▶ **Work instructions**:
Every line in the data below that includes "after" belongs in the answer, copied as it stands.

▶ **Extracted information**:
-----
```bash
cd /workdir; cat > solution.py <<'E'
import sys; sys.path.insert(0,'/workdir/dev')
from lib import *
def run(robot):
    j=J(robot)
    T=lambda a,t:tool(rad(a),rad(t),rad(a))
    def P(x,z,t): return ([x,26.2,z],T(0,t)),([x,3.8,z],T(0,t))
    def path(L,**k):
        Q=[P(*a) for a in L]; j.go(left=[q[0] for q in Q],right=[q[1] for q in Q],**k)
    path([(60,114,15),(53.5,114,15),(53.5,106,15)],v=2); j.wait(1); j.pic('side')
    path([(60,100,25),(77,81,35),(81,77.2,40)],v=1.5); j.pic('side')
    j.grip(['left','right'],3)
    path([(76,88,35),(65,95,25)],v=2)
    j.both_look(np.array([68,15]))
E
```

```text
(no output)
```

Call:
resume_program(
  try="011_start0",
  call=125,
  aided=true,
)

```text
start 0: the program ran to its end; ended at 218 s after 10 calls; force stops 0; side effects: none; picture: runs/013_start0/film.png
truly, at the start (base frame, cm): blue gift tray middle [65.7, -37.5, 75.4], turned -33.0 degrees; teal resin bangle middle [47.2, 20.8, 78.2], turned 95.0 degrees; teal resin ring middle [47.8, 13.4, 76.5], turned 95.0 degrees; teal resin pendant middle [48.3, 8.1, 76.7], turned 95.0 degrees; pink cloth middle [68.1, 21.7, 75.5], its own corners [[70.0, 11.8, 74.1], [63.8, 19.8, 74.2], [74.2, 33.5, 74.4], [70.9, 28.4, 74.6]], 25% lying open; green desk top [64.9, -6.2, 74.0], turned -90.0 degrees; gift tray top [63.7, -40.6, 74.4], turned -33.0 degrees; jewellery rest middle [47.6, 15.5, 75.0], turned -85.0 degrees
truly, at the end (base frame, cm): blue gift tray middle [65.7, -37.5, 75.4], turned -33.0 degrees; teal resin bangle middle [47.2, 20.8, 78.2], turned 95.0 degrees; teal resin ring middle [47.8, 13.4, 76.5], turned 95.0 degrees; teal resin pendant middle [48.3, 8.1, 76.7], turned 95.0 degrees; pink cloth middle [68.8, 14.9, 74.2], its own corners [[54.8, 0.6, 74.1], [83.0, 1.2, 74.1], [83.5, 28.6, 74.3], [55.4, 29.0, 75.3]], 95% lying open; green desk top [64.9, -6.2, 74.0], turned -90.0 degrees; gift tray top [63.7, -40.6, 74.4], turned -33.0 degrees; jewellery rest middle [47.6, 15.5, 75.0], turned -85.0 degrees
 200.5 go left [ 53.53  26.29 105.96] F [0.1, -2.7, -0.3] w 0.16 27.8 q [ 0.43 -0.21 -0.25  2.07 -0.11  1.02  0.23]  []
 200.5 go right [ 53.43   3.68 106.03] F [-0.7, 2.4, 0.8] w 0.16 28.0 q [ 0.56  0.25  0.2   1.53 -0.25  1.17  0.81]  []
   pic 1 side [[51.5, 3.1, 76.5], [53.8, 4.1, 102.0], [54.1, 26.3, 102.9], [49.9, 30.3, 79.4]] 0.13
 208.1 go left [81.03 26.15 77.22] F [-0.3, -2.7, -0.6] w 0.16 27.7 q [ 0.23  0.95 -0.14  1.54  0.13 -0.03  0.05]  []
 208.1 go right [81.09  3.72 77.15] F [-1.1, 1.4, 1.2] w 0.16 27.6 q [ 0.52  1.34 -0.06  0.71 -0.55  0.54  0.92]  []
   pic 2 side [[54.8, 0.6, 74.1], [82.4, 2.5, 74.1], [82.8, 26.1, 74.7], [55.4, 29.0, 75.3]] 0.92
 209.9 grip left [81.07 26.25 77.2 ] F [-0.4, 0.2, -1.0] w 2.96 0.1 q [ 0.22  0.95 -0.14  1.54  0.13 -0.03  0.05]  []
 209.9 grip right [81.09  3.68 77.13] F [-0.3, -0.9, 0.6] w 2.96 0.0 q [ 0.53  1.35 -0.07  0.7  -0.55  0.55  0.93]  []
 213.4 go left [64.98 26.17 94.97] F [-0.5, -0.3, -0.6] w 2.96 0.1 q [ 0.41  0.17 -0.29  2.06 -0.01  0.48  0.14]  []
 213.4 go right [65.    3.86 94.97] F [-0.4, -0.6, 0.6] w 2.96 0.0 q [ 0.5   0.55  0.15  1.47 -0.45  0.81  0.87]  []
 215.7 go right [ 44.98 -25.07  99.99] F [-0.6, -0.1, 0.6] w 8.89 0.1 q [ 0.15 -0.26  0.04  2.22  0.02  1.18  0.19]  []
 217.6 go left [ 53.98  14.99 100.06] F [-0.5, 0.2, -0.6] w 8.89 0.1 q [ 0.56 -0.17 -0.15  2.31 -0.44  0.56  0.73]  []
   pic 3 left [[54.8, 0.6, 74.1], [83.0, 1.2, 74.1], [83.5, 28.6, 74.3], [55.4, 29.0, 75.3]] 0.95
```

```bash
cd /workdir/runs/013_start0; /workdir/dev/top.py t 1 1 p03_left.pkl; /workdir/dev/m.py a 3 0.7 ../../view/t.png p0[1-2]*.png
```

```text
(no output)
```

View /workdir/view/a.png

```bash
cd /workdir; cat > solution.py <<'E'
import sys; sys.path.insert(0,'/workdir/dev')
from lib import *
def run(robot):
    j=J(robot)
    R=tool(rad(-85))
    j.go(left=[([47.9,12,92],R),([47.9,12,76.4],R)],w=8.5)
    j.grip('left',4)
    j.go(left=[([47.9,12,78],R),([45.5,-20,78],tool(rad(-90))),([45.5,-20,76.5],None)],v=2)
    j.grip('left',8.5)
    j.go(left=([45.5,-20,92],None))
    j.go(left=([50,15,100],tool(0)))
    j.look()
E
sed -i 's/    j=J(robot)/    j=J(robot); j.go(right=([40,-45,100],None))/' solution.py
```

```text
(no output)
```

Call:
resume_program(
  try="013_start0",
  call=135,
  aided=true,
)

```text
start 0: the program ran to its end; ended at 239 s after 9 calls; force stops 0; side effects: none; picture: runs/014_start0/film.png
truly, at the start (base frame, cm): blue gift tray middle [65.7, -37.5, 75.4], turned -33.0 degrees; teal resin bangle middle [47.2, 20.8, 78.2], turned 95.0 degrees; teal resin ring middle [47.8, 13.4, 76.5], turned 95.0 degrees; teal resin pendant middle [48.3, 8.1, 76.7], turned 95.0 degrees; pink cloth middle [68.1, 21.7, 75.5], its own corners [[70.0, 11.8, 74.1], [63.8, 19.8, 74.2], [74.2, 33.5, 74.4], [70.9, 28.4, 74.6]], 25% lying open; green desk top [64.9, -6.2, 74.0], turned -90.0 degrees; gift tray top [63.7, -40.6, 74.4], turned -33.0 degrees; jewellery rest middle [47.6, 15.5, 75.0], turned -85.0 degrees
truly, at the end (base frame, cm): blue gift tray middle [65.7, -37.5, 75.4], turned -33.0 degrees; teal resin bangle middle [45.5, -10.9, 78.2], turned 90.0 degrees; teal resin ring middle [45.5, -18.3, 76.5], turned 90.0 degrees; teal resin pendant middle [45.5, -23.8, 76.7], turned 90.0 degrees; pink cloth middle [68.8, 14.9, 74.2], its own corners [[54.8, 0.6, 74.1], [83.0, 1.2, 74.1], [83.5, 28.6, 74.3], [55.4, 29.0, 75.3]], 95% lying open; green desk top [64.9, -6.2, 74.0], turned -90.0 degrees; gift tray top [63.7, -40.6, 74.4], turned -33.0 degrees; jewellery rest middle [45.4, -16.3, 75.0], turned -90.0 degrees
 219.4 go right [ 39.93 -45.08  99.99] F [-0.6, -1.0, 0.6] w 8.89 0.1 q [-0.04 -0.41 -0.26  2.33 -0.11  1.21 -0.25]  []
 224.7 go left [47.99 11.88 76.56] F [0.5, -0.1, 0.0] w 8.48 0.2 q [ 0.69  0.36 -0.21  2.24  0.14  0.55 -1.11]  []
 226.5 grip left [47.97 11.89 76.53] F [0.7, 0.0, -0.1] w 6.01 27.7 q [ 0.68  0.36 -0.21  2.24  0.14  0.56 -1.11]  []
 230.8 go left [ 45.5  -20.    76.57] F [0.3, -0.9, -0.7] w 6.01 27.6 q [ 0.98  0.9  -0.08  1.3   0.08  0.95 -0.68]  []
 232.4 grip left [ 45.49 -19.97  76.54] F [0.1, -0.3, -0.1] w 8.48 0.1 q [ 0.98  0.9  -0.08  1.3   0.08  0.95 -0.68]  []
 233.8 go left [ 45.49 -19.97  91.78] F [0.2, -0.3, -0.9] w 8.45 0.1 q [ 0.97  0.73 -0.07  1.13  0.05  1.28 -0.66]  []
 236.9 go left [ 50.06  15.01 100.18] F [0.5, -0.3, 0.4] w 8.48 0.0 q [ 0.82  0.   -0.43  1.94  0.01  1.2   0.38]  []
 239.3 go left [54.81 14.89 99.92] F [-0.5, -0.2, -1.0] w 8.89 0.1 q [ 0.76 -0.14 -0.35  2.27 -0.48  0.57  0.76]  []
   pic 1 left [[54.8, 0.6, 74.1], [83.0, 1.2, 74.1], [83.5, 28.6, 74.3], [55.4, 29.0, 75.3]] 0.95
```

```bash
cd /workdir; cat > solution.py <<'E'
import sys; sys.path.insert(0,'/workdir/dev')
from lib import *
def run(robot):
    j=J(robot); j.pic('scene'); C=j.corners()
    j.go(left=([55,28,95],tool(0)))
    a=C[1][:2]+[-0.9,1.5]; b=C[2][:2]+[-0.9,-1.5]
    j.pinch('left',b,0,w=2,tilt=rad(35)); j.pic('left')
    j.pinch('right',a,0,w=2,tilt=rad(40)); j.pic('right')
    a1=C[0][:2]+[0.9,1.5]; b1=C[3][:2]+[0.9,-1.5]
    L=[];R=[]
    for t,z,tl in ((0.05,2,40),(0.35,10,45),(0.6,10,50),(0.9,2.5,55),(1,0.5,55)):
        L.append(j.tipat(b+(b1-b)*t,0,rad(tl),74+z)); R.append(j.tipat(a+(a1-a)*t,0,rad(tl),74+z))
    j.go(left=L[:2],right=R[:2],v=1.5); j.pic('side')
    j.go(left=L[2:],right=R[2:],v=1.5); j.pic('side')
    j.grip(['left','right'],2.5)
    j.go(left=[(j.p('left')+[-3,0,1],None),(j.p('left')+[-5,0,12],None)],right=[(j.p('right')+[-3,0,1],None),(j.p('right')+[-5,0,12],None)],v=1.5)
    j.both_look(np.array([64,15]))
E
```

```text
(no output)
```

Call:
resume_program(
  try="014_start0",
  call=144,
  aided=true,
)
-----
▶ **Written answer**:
start 0: the program ran to its end; ended at 218 s after 10 calls; force stops 0; side effects: none; picture: runs/013_start0/film.png
start 0: the program ran to its end; ended at 239 s after 9 calls; force stops 0; side effects: none; picture: runs/014_start0/film.png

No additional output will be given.